Egypt Denies Request for Public Mohamed Morsi Funeral

People hold picture of Egyptian President Mohamed Morsi during a symbolic funeral cerenomy on June 18, 2019 at Fatih mosque in Istanbul. - Thousands joined in prayer in Istanbul on Tuesday for former Egyptian president Mohamed Morsi who died the previous day after collapsing during a trial hearing in a …

The Egyptian government denied a request for a public funeral from the family of former President Mohamed Morsi on Tuesday, quickly interring Morsi’s remains in the Nasr City district of Cairo.

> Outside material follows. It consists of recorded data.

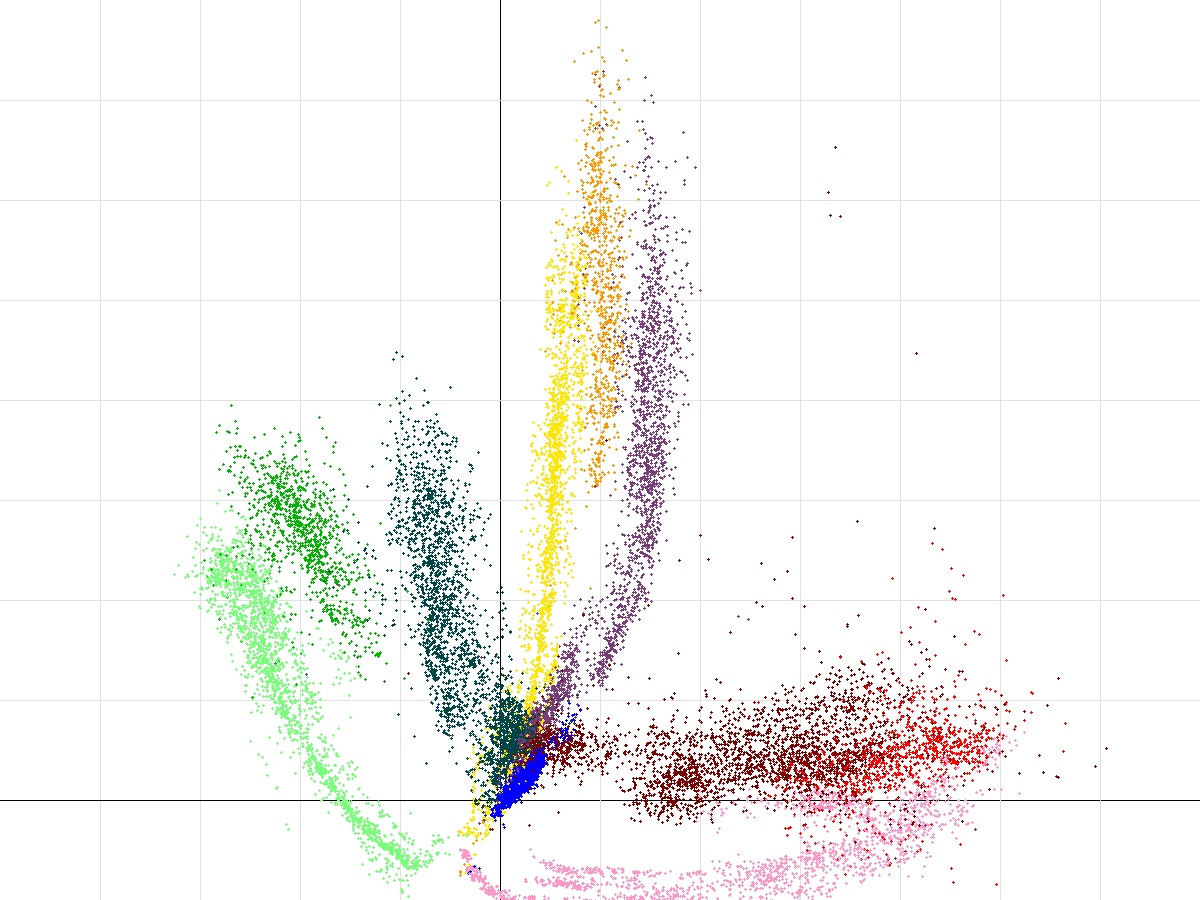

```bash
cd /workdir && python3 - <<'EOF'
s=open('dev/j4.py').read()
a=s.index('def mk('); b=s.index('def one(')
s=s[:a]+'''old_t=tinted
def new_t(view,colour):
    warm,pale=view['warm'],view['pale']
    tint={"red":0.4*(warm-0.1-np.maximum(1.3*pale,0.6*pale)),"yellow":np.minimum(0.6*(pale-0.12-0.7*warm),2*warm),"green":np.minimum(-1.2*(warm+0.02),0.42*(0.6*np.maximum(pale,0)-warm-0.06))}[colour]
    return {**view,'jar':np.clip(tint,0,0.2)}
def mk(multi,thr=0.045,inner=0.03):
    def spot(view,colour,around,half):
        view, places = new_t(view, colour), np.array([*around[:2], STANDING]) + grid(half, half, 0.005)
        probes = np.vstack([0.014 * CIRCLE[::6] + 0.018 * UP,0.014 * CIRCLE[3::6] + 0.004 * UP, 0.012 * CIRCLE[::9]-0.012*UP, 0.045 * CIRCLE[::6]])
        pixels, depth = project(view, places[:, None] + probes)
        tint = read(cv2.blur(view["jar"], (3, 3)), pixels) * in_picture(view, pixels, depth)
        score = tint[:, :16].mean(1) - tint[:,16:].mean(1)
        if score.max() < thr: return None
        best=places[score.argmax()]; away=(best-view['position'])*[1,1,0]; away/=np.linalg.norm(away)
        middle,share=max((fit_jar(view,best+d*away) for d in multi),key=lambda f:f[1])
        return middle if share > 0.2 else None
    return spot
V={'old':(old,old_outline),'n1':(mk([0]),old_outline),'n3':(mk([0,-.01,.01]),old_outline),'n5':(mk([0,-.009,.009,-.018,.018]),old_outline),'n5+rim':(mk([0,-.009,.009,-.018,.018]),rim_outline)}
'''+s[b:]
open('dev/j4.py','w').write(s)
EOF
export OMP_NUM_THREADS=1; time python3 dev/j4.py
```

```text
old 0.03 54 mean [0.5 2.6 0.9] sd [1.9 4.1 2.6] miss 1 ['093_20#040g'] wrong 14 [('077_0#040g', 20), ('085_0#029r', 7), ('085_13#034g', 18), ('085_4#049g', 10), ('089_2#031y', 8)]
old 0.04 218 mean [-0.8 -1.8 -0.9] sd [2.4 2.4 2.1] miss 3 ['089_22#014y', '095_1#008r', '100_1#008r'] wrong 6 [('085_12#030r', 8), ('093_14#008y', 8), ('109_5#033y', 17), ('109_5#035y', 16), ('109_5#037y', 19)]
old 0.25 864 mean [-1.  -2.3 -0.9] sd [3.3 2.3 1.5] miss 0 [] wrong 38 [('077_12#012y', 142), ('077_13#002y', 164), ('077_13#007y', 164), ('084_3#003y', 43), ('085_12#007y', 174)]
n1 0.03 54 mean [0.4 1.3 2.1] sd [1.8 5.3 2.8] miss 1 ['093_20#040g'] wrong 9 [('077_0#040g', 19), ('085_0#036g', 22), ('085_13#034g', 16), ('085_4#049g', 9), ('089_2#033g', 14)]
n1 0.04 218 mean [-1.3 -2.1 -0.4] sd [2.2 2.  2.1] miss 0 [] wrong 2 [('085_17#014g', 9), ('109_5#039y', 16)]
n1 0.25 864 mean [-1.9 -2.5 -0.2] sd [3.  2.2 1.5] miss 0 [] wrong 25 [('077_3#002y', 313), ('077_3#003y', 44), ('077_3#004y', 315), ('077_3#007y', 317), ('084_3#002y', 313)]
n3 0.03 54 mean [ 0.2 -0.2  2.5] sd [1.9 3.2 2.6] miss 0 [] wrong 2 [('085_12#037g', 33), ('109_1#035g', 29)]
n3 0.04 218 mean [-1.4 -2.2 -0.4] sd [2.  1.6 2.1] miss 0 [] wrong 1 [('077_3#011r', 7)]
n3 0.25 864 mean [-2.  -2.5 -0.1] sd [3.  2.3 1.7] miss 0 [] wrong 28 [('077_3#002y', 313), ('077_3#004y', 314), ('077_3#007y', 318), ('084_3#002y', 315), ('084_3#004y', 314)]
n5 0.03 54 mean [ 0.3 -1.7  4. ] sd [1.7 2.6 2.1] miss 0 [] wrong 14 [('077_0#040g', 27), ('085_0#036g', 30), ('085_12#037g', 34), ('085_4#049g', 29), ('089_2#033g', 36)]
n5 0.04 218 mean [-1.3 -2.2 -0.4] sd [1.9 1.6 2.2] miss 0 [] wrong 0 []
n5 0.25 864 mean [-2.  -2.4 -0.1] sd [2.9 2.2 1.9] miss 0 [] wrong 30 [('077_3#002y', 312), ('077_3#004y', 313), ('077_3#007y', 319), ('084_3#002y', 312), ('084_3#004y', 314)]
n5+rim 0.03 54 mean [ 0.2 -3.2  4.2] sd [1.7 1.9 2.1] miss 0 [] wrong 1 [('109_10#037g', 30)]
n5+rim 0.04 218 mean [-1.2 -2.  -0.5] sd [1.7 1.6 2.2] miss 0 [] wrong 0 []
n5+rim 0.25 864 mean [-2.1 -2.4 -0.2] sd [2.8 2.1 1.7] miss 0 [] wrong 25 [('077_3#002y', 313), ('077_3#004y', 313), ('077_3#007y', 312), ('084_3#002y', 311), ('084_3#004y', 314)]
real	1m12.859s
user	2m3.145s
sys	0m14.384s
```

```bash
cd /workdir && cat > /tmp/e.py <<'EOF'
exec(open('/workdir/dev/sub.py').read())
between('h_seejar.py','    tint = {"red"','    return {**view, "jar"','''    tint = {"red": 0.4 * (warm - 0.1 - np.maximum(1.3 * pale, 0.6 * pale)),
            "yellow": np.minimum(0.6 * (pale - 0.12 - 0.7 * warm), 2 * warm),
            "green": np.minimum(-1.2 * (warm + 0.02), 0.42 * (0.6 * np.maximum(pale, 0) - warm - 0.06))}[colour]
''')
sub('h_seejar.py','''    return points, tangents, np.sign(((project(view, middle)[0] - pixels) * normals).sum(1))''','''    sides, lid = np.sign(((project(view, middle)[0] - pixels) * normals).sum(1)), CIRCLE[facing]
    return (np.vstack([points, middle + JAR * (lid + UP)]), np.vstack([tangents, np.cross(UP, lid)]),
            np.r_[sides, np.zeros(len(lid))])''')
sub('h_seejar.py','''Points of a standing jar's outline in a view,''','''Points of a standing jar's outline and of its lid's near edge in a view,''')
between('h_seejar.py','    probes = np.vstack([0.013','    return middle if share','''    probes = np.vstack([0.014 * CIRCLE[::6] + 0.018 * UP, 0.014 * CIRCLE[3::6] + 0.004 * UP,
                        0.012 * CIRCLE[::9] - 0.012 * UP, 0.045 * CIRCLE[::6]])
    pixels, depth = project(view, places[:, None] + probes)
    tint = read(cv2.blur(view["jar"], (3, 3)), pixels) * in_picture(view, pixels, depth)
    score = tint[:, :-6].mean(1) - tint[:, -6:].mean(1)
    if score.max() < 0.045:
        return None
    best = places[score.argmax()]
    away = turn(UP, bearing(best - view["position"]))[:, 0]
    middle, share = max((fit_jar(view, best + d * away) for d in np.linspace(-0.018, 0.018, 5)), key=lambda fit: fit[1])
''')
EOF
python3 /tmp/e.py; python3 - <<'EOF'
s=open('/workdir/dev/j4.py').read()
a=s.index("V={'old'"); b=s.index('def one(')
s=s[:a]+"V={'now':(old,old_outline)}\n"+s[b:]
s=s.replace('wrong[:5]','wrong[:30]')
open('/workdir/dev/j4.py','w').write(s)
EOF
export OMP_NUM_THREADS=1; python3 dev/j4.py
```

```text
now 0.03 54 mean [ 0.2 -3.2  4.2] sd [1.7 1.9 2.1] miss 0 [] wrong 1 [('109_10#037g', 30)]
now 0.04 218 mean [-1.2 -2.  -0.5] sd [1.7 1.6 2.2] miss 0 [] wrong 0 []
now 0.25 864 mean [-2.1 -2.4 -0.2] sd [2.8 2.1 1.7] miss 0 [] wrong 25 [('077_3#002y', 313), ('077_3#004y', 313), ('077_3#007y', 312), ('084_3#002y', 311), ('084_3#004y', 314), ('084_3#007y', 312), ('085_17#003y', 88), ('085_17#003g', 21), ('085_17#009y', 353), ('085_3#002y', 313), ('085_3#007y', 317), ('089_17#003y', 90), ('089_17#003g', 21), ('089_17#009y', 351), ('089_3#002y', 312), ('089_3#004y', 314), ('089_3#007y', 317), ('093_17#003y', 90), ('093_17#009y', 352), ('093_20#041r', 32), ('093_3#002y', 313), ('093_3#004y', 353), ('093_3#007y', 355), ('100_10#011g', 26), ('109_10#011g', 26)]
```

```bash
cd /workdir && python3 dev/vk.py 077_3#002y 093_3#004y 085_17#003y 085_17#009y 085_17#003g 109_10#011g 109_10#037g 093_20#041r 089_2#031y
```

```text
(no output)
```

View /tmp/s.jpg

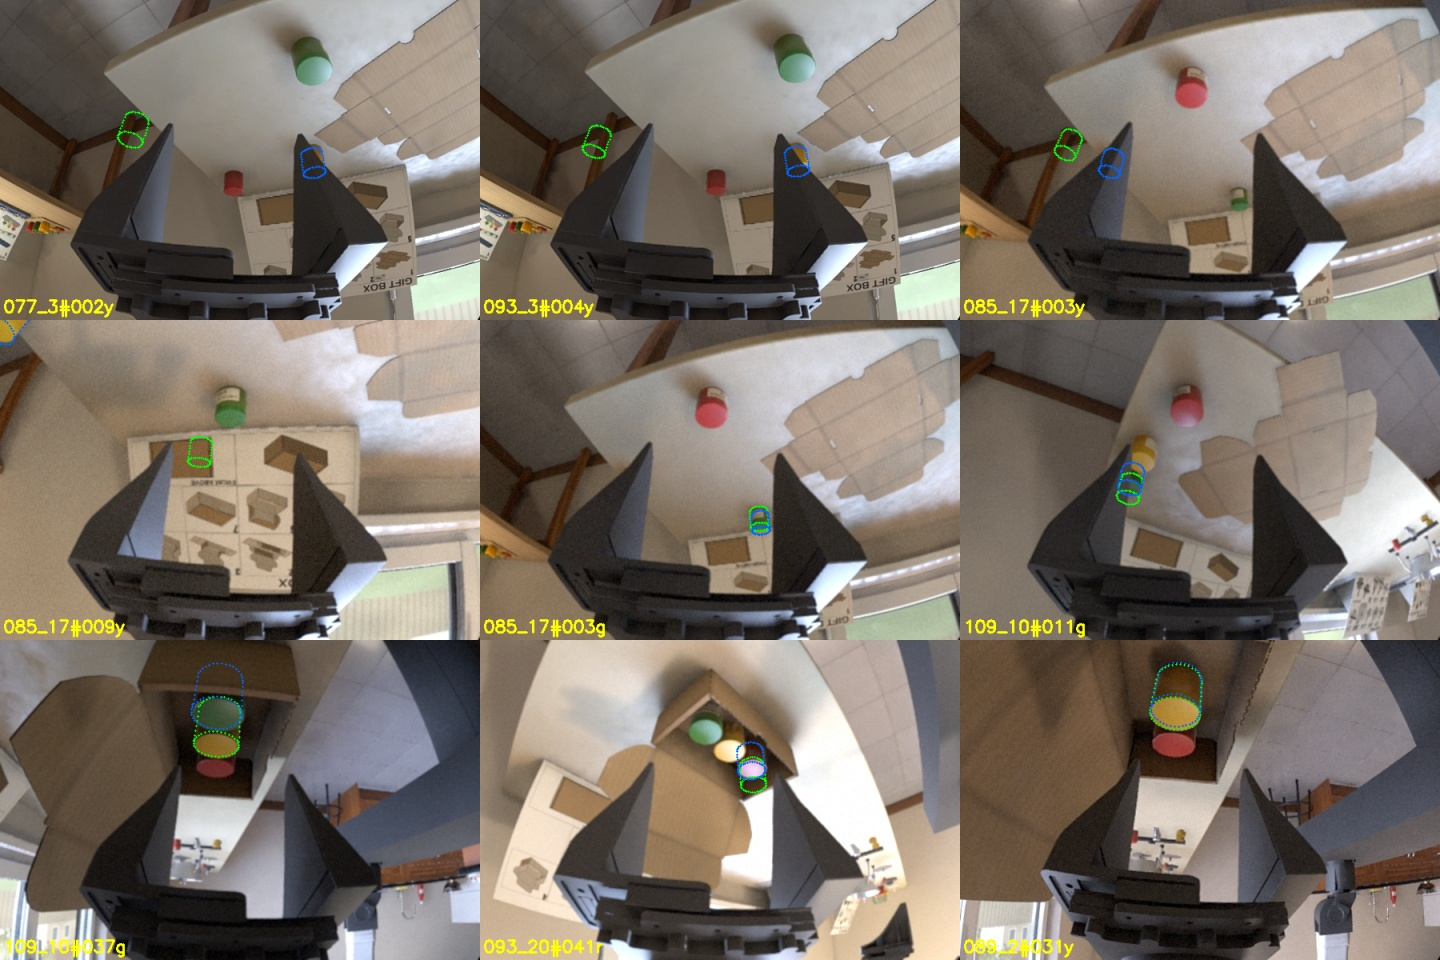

Morsi collapsed in court on Monday and died in the hospital soon afterward. His family, and the international Muslim Brotherhood organization he belonged to, have accused the Egyptian government of causing his death with harsh prison conditions. Morsi reportedly suffered from a number of ailments, including diabetes and kidney disease. The preliminary ruling on his death said he suffered a heart attack.

The deposed president was serving a 20-year prison sentence for his role in killing protesters during his year in power, plus additional sentences for espionage and participating in a prison break during the fall of his predecessor, Hosni Mubarak.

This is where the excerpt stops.